スーパーでアルバイトしている同僚だ。やっぱり大学生で、一人暮らしで苦しい生活をしているそうだ。困窮を見かねて野菜やパンを差し入れてやったことから、いつしか気安く話をするようになった。女の人は苦手なんだけど、君はなんだか話しやすいよ、と彼は笑った。それは、わたしが「おんなおんな」していないからなのかもしれない。他愛のない雑談をしながら、彼女はそんなことを考えた。それでいい、と思っていたけれども彼女は心のどこかが痛いのを感じていた。
結婚式で渡されたリップを、指でもてあそびながら彼のことを考えた。夕飯後の自室である。お化粧をしていったら、彼はなんて言うだろう。気付いてくれるだろうか。似合わないと笑われたらどうしよう。
悩みながら彼女はこっそりリップを塗ってみた。薄い色だった。ああ、これなら。彼女は鏡を見て何度か微笑み、そしてリップを丁寧に拭った。化粧をしているところを母に見られてはならない、と思ったのだ。母にはわたししかいない。それが彼女の心を少しだけ締め付けた。

初めてリップを塗って行った日に彼は、なんだかいつもと感じが違うね、と気付いてくれた。わたしを見る目が少し違うような気がする。そんな、微かな事柄が彼女の世界に色をつけたような気がする。些細なことが世界を変えるのだ。
しかし、母に隠れて化粧をするというのは、やはり心が痛んだ。リップを塗るだけでも、どこか、育ててくれた母を裏切ってしまっているような気になるときがある。堂々と、お化粧をして家から出かけないのは、なんだか本当に後ろめたい。

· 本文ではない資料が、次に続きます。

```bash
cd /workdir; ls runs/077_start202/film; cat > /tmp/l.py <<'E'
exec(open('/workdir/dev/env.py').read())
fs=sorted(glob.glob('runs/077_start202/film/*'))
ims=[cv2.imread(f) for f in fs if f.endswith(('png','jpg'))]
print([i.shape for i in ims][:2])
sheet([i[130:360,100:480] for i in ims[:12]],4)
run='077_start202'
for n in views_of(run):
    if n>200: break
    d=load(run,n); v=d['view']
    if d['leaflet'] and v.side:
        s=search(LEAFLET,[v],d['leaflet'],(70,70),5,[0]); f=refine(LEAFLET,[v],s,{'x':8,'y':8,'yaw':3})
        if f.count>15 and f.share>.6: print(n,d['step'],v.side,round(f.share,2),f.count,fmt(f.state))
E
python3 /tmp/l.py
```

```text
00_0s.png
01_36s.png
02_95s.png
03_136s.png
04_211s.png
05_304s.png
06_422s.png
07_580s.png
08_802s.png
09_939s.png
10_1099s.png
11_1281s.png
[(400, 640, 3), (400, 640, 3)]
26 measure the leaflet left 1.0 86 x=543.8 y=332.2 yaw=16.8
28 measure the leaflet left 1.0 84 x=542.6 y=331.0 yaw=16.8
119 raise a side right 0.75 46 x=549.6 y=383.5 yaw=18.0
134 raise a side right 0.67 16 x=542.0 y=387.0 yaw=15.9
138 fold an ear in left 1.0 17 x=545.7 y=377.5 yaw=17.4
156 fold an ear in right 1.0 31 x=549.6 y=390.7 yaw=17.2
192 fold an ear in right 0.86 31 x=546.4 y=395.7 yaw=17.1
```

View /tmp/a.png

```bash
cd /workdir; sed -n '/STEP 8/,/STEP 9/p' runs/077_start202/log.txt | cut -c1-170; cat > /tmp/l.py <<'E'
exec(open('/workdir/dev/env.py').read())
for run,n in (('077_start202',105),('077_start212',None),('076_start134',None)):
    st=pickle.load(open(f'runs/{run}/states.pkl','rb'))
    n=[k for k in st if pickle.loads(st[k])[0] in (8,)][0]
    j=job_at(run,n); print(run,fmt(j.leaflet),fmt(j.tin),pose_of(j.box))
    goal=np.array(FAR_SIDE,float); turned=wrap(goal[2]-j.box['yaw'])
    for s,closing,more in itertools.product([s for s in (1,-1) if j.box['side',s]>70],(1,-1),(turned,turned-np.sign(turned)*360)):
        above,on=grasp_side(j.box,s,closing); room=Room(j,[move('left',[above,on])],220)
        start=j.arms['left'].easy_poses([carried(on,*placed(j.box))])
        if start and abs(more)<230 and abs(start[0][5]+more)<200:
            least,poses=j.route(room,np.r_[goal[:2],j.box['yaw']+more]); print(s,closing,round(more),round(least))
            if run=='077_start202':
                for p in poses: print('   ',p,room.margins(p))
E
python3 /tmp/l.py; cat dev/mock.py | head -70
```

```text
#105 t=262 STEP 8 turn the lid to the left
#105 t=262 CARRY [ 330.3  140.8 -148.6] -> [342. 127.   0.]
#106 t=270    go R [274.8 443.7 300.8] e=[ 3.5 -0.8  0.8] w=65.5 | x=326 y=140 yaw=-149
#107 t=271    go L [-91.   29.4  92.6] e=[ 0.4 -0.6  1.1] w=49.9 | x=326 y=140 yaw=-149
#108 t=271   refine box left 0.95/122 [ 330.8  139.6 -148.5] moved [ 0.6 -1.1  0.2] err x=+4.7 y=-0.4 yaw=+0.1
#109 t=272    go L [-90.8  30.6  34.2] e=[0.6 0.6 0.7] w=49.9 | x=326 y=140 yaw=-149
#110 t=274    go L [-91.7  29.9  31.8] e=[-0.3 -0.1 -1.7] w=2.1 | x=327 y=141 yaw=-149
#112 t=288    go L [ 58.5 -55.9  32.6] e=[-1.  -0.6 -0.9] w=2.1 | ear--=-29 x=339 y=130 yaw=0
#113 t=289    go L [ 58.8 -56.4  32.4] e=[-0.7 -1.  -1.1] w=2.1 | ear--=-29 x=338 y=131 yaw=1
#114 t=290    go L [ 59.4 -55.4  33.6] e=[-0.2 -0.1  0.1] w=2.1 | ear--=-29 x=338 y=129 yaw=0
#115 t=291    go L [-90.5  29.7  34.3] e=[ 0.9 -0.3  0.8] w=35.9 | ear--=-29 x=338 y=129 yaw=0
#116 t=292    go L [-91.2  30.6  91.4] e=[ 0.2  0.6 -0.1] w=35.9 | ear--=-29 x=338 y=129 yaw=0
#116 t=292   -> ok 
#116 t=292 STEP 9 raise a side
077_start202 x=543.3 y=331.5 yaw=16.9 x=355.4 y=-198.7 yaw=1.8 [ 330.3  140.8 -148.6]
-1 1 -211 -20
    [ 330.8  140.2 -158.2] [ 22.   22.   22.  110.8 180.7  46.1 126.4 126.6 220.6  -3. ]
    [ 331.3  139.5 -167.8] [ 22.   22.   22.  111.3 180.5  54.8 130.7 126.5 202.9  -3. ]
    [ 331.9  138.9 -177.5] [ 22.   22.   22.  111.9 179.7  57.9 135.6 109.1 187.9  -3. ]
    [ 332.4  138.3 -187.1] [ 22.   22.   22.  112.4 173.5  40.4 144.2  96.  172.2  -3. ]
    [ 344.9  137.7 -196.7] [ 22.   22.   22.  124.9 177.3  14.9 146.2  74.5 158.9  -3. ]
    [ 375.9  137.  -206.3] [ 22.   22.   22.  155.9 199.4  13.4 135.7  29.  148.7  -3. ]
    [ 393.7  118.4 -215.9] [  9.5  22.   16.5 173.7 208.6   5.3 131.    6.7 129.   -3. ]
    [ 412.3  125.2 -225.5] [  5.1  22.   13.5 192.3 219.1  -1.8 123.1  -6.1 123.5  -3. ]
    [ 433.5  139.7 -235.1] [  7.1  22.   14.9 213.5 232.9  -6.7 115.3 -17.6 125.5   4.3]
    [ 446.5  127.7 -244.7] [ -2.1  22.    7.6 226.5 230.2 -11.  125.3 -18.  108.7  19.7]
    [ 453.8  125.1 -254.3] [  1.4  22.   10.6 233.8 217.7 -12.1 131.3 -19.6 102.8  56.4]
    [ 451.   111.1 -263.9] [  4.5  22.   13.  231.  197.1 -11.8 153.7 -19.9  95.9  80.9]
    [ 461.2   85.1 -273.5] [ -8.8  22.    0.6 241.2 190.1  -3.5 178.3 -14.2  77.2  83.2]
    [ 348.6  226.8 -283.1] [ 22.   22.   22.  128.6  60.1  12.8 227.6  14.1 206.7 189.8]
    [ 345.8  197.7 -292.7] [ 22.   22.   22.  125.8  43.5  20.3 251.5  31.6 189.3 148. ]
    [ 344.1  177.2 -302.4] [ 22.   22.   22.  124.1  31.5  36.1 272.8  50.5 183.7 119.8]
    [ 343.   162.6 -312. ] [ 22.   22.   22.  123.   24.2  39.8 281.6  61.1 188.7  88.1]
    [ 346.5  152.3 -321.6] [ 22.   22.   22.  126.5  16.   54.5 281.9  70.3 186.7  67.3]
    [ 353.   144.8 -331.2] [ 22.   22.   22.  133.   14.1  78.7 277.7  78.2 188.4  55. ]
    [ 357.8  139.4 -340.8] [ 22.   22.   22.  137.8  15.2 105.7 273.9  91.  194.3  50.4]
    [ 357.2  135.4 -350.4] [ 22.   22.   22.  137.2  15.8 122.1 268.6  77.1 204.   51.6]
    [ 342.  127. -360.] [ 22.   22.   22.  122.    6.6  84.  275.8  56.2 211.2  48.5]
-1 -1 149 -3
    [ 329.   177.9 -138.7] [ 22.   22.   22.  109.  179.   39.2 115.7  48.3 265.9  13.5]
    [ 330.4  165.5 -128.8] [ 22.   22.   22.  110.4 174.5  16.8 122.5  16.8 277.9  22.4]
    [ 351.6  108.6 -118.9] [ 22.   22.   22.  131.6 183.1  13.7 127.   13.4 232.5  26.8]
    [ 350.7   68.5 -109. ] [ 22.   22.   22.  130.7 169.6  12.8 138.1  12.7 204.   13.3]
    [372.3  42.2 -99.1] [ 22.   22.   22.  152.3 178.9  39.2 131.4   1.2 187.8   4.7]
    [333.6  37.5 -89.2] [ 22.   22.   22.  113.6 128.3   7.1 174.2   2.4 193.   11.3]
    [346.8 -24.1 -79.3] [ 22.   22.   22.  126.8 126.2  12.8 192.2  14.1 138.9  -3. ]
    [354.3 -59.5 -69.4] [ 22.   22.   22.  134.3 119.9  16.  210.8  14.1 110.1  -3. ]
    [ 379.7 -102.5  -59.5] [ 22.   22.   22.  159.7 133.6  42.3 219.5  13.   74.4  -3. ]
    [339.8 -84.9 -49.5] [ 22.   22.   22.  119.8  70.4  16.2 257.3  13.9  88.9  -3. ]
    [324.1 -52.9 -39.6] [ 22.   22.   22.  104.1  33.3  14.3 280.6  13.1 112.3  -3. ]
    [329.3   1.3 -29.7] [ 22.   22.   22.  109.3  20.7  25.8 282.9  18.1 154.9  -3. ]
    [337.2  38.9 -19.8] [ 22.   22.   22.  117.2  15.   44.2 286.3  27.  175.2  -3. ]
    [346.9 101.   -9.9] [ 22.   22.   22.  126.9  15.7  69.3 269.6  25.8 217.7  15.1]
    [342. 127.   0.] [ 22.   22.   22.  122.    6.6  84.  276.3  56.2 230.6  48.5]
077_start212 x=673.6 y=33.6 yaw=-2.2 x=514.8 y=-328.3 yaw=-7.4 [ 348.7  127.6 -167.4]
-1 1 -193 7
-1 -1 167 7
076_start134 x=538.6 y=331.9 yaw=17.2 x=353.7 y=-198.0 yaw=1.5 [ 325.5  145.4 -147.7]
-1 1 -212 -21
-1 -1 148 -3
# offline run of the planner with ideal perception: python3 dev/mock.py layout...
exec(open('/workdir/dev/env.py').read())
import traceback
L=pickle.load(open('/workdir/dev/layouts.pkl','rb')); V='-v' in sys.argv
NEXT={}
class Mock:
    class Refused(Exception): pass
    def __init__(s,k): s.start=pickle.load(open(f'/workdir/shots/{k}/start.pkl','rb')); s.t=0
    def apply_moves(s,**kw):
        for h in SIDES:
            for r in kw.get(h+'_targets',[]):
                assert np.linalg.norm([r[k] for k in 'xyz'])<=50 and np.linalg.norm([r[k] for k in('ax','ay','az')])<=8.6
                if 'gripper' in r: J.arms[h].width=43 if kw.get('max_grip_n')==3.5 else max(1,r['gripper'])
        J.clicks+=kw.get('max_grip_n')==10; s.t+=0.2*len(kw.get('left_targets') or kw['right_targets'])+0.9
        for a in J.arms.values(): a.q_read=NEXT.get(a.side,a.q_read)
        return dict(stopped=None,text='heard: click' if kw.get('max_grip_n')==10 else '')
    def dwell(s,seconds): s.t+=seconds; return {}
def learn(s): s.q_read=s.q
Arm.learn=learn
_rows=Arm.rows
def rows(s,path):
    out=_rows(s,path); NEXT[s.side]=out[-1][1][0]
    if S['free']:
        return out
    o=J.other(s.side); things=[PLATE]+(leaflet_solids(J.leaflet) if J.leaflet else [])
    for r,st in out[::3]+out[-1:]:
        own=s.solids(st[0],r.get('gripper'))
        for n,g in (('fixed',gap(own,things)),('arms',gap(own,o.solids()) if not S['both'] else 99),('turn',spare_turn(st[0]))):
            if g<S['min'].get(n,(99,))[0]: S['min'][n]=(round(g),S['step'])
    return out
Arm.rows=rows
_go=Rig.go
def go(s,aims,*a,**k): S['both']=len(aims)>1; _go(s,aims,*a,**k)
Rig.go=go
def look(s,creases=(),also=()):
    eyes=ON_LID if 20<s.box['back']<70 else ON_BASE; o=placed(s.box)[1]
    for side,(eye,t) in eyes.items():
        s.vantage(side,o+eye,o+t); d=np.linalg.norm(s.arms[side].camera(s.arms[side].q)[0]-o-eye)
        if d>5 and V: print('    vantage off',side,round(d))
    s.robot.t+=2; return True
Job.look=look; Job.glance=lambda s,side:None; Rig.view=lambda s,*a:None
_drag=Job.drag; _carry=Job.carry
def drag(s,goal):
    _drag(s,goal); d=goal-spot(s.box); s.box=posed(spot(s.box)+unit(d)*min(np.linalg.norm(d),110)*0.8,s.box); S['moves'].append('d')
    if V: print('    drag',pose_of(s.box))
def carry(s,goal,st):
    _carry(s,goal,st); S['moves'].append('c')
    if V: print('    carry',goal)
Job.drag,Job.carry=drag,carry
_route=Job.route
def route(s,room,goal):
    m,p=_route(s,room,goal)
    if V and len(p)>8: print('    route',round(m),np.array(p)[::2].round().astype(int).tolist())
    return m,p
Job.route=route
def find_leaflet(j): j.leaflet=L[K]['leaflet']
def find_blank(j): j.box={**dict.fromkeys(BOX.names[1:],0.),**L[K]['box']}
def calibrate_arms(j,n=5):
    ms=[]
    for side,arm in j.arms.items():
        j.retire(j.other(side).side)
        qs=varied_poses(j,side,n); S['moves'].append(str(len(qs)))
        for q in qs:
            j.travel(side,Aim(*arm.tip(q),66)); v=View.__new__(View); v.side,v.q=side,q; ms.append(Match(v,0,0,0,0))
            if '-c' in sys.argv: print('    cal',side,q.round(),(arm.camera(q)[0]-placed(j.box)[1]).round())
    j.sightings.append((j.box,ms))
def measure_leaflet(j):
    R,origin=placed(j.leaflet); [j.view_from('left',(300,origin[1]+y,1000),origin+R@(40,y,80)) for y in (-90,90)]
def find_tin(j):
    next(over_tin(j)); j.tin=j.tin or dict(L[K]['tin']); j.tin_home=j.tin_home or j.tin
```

しかし、いつかお母さんもわかってくれる、と彼女は思う。そのときまで彼女は待とうと思う。だから、彼女は今日もこっそりお化粧をする。大学へ向かう電車の中、キャンパスから向かうアルバイト先へのバスの中、アルバイトが終われば家に帰るまでに落としてしまう、ほんの少しのお化粧だ。
写る地下鉄の窓に目を向け、彼女は今日も淡いリップを塗るのだ。